United States v. Four (4) Pinball Machines

Citation429 F. Supp. 1002
Decision Date15 April 1977
Docket Number74-250 to 74-252.,Civ. No. 74-249
PartiesUNITED STATES of America, Plaintiff, v. FOUR (4) PINBALL MACHINES and One (1) Remote Control Device, Defendants. UNITED STATES of America, Plaintiff, v. THREE (3) BALLY PINBALL MACHINES and $325.00 in U. S. Coin, Defendants. UNITED STATES of America, Plaintiff, v. FOUR (4) BALLY PINBALL MACHINES, Defendants. UNITED STATES of America, Plaintiff, v. FOUR (4) BALLY PINBALL MACHINES, FRAME NUMBERS 38859, 5263, 31686, AND 1610, and U. S. Coin in the Total Amount of $100.85, Defendants.
CourtU.S. District Court — District of Hawaii

T. David Woo, Asst. U. S. Atty., Honolulu, Hawaii, for plaintiff.

Ernest Y. Yamane, Honolulu, Hawaii, for defendants.

DECISION AND ORDER

WONG, District Judge.

I. BACKGROUND

These four forfeiture actions under 26 U.S.C. § 7302 were consolidated for trial. The government seized the 15 pinball machines following non-payment of the special tax imposed by 26 U.S.C. § 4461(a). Defendant-claimant National Amusement, Inc. is the owner of the 15 pinball machines.

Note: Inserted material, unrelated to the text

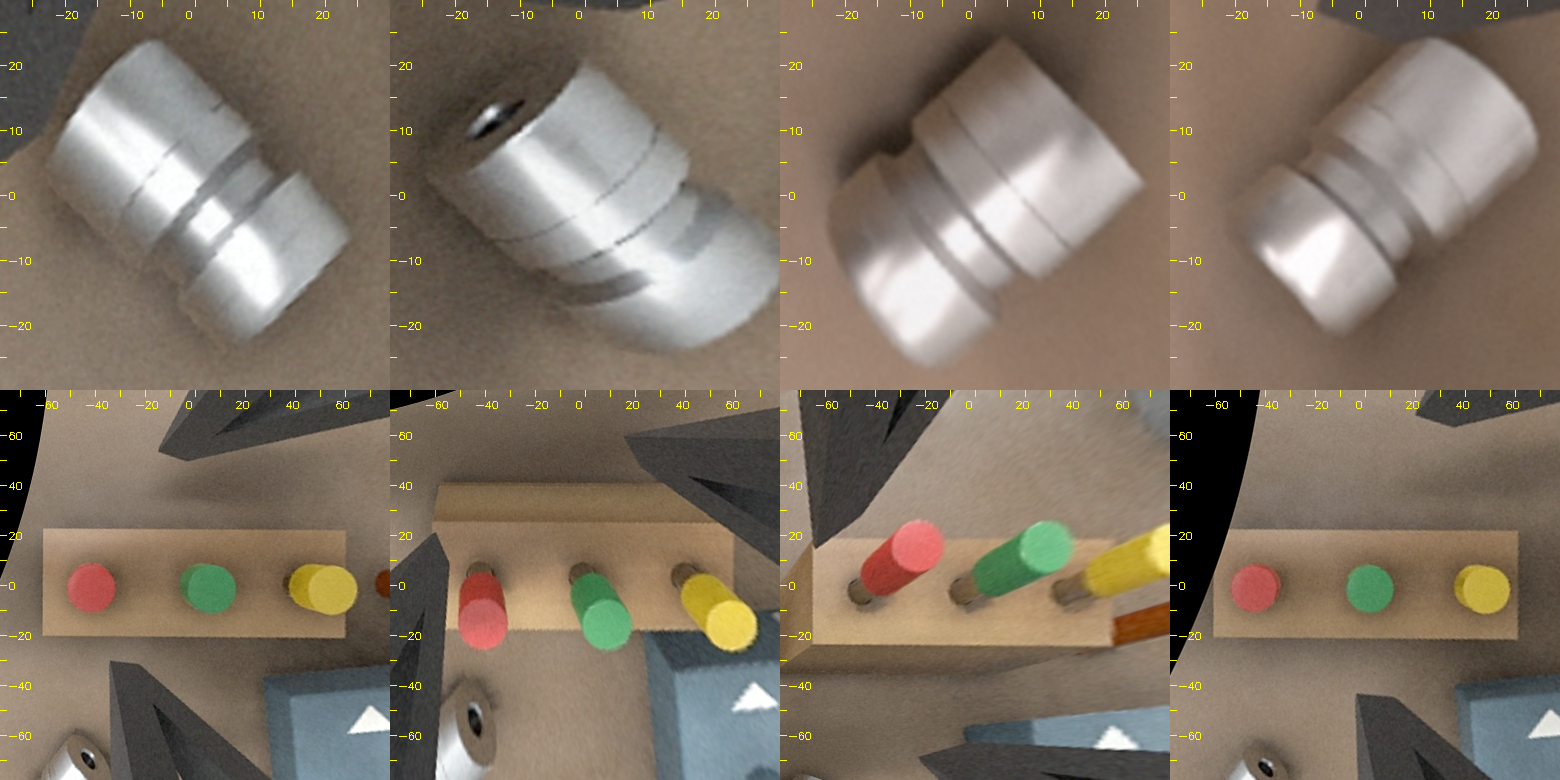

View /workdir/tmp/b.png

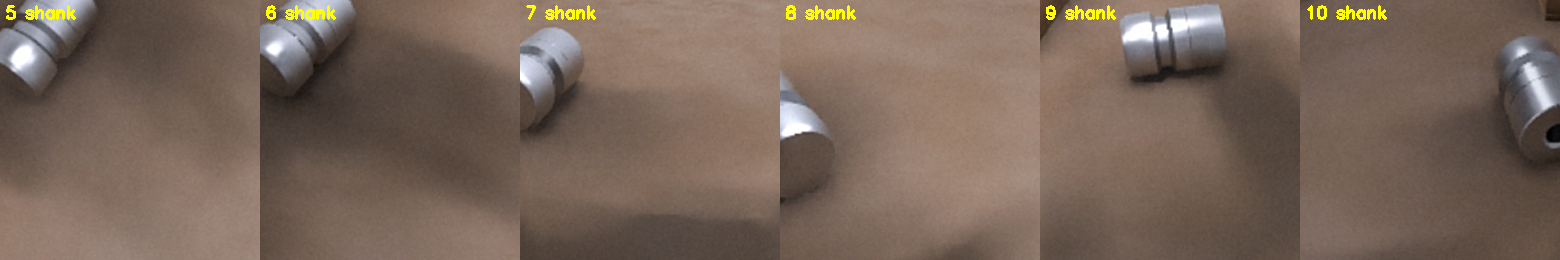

The matter was submitted for trial on stipulated facts and the parties' memoranda. The stipulation of facts recites the following:

1. The 15 pinball machines are gaming devices within the meaning of 26 U.S.C. § 4462(a)(2).1

2. A special tax of $250.00 per machine per year was required to be paid pursuant to 26 U.S.C. § 4461(a)(2).2

3. The special tax imposed by 26 U.S.C. § 4461(a)(2) has not been paid for any of the 15 pinball machines.3

4. Defendant-claimant National Amusement, Inc. has been and is engaged in the business of leasing gaming and amusement devices.

5. In the past, National Amusement, Inc. has paid and/or has ensured that lessees of National Amusement, Inc.'s gaming devices have paid the taxes required by 26 U.S.C. § 4461(a)(2).

6. At no time has National Amusement, Inc. attempted to evade payment of the special tax.

7. National Amusement, Inc. is ready, willing, and able to pay the special tax on the 15 pinball machines.4

8. The 15 pinball machines were seized on September 15, 1972. National Amusement, Inc. learned of the seizure at that time.

9. Prior to the seizure, National Amusement, Inc. did not know of the government's intent to seize and forfeit the pinball machines for non-payment of the special tax.

10. The 15 pinball machines were seized from premises not maintained, used, or owned by National Amusement, Inc. The premises were maintained, used, or owned by the lessees of the machines.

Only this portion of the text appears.